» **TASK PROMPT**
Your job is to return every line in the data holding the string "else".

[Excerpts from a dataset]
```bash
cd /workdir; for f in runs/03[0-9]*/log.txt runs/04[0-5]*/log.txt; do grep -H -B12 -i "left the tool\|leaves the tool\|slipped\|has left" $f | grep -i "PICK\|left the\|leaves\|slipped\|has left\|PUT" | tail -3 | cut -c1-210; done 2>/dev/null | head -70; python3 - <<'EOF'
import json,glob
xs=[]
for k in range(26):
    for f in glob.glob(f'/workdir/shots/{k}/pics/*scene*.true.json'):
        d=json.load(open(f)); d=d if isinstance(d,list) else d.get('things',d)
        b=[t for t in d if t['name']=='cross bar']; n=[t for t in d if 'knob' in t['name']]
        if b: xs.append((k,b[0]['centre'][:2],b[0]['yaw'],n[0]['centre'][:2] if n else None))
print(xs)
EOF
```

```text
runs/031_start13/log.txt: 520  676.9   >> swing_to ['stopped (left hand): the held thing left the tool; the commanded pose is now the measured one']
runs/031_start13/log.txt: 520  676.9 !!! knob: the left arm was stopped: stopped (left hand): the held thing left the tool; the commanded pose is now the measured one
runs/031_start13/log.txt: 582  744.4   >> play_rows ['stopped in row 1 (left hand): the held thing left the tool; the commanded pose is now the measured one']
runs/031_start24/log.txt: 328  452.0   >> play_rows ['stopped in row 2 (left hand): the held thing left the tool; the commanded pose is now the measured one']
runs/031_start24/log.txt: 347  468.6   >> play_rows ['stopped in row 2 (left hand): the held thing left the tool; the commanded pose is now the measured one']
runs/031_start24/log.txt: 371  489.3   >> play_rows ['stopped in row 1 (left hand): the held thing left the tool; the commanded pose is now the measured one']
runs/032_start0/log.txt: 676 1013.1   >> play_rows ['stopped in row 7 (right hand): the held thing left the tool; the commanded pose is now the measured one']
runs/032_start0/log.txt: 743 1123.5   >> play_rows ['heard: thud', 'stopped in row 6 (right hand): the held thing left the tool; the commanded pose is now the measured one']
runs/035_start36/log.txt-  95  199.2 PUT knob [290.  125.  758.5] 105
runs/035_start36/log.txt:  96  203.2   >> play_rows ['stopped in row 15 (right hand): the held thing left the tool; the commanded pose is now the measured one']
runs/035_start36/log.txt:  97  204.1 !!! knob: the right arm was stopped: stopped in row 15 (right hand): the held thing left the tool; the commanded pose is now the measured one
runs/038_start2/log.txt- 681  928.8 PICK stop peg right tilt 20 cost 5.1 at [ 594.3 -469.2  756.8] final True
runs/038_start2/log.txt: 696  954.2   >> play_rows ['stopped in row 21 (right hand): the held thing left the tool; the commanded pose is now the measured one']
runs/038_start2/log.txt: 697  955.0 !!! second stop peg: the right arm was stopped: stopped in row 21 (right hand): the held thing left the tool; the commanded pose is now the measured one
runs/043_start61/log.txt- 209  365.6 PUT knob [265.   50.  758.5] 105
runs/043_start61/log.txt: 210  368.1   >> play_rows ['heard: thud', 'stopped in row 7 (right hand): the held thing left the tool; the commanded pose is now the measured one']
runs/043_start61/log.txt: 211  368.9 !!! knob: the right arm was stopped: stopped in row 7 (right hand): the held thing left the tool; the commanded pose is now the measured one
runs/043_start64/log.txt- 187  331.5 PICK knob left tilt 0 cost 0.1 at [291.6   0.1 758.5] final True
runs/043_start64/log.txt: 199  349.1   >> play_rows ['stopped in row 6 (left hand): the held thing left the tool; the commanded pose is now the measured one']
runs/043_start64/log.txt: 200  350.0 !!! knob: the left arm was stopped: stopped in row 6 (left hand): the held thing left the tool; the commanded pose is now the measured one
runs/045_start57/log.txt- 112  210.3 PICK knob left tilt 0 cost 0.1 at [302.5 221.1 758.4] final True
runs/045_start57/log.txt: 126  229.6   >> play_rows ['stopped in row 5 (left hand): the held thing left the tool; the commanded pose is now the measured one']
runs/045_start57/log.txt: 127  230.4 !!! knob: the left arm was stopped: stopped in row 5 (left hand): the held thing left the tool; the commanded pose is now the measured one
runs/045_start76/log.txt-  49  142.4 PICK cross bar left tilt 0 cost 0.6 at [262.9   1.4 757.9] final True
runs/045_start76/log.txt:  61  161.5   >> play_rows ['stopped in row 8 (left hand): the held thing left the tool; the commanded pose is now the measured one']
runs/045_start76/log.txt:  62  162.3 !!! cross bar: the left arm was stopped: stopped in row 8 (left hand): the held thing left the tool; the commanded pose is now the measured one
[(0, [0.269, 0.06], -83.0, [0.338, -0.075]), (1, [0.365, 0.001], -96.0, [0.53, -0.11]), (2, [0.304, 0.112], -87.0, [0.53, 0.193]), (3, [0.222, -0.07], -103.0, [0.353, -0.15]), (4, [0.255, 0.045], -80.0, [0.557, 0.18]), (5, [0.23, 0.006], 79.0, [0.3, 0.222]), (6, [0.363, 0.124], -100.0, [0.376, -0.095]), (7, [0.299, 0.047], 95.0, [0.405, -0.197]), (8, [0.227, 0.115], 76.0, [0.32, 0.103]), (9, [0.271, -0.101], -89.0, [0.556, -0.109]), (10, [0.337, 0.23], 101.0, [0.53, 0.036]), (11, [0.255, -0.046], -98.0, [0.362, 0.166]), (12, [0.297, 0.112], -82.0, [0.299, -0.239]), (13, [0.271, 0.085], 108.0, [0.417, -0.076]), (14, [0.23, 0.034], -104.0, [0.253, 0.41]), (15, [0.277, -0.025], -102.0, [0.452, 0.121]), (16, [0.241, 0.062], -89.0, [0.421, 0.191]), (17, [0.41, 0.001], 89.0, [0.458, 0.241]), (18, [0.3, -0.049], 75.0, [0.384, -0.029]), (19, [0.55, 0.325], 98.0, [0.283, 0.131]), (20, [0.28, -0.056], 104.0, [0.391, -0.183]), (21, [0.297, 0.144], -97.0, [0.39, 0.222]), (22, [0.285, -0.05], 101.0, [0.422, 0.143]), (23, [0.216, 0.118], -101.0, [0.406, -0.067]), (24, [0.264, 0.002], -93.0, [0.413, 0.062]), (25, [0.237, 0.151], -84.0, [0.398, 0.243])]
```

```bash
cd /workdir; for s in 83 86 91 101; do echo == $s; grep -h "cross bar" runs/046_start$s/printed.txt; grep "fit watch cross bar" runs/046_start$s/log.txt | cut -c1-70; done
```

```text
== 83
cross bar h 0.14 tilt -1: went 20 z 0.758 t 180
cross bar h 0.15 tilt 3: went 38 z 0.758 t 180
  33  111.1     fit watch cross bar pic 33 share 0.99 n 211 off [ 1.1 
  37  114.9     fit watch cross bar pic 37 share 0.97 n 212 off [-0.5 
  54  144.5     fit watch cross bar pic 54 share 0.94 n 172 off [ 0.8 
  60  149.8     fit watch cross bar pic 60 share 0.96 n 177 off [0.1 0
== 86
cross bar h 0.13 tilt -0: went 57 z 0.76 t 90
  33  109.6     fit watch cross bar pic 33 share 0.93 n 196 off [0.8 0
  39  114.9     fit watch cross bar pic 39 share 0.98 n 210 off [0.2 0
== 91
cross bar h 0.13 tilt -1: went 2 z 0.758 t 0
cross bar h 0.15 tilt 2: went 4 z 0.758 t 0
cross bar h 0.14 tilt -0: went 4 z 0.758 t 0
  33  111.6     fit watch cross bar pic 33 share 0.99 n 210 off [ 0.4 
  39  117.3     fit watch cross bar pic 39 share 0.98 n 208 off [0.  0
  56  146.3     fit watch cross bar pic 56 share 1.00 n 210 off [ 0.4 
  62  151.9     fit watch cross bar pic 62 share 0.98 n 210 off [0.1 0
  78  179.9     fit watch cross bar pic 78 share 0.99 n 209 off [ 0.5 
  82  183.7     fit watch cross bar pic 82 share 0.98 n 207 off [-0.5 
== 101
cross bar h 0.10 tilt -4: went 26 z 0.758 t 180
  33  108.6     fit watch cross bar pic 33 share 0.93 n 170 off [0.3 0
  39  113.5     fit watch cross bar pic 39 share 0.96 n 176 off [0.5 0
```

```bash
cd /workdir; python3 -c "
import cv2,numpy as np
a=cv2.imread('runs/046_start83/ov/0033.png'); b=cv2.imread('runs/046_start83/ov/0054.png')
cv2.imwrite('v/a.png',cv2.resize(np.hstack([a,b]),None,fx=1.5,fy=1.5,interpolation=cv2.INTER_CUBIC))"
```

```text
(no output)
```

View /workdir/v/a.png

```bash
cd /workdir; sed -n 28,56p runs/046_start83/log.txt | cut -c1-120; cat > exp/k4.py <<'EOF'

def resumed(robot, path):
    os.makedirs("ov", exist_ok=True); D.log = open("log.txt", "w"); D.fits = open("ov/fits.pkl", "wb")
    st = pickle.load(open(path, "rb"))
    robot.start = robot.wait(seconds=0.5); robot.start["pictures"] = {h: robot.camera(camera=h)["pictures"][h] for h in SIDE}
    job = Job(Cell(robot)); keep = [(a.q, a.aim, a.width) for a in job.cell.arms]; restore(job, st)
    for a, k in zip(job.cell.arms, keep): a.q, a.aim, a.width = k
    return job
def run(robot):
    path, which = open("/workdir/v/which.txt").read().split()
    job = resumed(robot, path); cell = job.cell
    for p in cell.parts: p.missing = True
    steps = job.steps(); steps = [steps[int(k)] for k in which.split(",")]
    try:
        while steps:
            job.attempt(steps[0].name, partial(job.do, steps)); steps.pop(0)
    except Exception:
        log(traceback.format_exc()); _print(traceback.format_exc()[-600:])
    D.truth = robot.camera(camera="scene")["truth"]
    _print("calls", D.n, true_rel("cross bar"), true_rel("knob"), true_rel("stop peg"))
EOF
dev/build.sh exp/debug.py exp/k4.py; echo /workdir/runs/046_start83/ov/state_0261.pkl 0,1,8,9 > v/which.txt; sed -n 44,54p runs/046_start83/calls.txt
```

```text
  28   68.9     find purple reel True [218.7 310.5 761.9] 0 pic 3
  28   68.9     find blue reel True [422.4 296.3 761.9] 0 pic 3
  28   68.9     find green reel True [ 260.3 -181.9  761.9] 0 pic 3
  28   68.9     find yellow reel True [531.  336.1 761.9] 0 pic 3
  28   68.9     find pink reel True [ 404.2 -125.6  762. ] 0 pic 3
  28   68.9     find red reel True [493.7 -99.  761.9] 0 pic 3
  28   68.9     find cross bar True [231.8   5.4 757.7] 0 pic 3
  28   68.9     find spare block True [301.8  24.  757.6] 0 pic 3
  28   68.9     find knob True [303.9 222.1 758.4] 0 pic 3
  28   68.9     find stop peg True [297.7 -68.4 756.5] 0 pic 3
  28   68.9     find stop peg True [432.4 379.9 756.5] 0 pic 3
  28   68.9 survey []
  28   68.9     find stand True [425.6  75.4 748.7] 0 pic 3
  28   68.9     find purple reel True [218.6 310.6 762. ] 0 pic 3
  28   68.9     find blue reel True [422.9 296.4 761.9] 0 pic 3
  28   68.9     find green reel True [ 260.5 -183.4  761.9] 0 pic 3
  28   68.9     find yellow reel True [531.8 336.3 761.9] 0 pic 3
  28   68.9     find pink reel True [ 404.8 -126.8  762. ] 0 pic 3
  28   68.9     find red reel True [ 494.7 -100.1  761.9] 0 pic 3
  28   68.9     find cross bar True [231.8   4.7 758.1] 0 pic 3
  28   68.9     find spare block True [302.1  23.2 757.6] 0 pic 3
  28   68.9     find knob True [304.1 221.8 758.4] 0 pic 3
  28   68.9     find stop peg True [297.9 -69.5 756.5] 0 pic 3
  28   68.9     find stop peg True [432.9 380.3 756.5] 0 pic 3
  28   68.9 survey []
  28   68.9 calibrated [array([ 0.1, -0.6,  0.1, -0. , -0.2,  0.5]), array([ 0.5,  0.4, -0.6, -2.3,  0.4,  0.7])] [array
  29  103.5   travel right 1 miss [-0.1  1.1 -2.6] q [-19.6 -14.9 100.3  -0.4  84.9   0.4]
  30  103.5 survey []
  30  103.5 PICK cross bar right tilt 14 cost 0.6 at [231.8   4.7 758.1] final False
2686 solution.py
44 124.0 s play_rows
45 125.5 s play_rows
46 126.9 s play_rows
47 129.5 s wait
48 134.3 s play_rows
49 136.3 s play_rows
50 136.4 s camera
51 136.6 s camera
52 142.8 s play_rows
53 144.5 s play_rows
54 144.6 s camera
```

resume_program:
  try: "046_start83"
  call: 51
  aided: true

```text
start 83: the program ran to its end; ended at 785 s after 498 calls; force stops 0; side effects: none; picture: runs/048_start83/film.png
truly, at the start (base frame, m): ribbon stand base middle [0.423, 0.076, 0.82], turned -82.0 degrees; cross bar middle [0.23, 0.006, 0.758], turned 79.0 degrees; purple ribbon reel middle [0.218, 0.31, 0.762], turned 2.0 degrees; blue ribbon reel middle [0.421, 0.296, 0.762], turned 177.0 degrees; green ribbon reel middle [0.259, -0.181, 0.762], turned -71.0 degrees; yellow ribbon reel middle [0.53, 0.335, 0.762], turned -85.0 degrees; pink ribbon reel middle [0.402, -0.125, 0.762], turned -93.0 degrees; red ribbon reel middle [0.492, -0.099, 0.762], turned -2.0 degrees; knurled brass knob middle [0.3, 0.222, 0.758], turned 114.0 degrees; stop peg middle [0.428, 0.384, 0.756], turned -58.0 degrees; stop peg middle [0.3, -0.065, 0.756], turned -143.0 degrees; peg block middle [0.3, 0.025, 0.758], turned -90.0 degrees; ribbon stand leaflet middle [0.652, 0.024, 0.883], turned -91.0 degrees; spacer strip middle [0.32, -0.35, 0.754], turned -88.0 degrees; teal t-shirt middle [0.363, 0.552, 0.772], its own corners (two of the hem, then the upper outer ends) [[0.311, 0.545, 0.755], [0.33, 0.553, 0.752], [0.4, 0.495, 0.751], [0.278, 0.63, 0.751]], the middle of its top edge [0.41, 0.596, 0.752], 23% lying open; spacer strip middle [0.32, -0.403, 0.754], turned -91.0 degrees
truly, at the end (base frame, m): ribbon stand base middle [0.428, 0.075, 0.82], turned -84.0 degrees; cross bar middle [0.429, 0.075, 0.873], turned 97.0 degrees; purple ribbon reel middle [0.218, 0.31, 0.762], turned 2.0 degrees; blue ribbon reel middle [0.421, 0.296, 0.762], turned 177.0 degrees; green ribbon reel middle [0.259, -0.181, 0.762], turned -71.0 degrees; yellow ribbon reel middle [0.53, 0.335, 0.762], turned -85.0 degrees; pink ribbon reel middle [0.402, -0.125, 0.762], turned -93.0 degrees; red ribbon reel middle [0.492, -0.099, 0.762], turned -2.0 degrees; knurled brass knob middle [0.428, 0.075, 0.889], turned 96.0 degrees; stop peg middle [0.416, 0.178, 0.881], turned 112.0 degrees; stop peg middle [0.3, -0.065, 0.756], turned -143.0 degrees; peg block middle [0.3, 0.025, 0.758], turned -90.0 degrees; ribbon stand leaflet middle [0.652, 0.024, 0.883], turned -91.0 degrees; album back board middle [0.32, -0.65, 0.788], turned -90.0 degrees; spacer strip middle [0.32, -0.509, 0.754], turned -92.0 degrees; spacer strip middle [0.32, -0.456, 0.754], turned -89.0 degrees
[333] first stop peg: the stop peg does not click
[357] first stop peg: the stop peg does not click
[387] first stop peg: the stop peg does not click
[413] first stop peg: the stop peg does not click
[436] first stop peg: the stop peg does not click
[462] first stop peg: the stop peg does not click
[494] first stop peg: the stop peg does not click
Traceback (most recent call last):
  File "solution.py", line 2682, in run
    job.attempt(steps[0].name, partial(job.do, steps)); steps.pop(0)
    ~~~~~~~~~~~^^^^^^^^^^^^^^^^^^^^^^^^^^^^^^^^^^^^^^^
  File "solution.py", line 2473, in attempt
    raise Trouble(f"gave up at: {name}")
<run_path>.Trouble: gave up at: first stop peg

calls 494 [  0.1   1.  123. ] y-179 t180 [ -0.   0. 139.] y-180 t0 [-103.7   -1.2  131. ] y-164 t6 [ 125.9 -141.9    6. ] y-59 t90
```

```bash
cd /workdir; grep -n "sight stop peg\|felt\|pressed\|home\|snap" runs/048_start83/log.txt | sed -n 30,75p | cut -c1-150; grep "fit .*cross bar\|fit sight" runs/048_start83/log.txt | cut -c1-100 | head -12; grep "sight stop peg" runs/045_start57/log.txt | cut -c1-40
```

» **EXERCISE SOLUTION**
        d=json.load(open(f)); d=d if isinstance(d,list) else d.get('things',d)
        if b: xs.append((k,b[0]['centre'][:2],b[0]['yaw'],n[0]['centre'][:2] if n else None))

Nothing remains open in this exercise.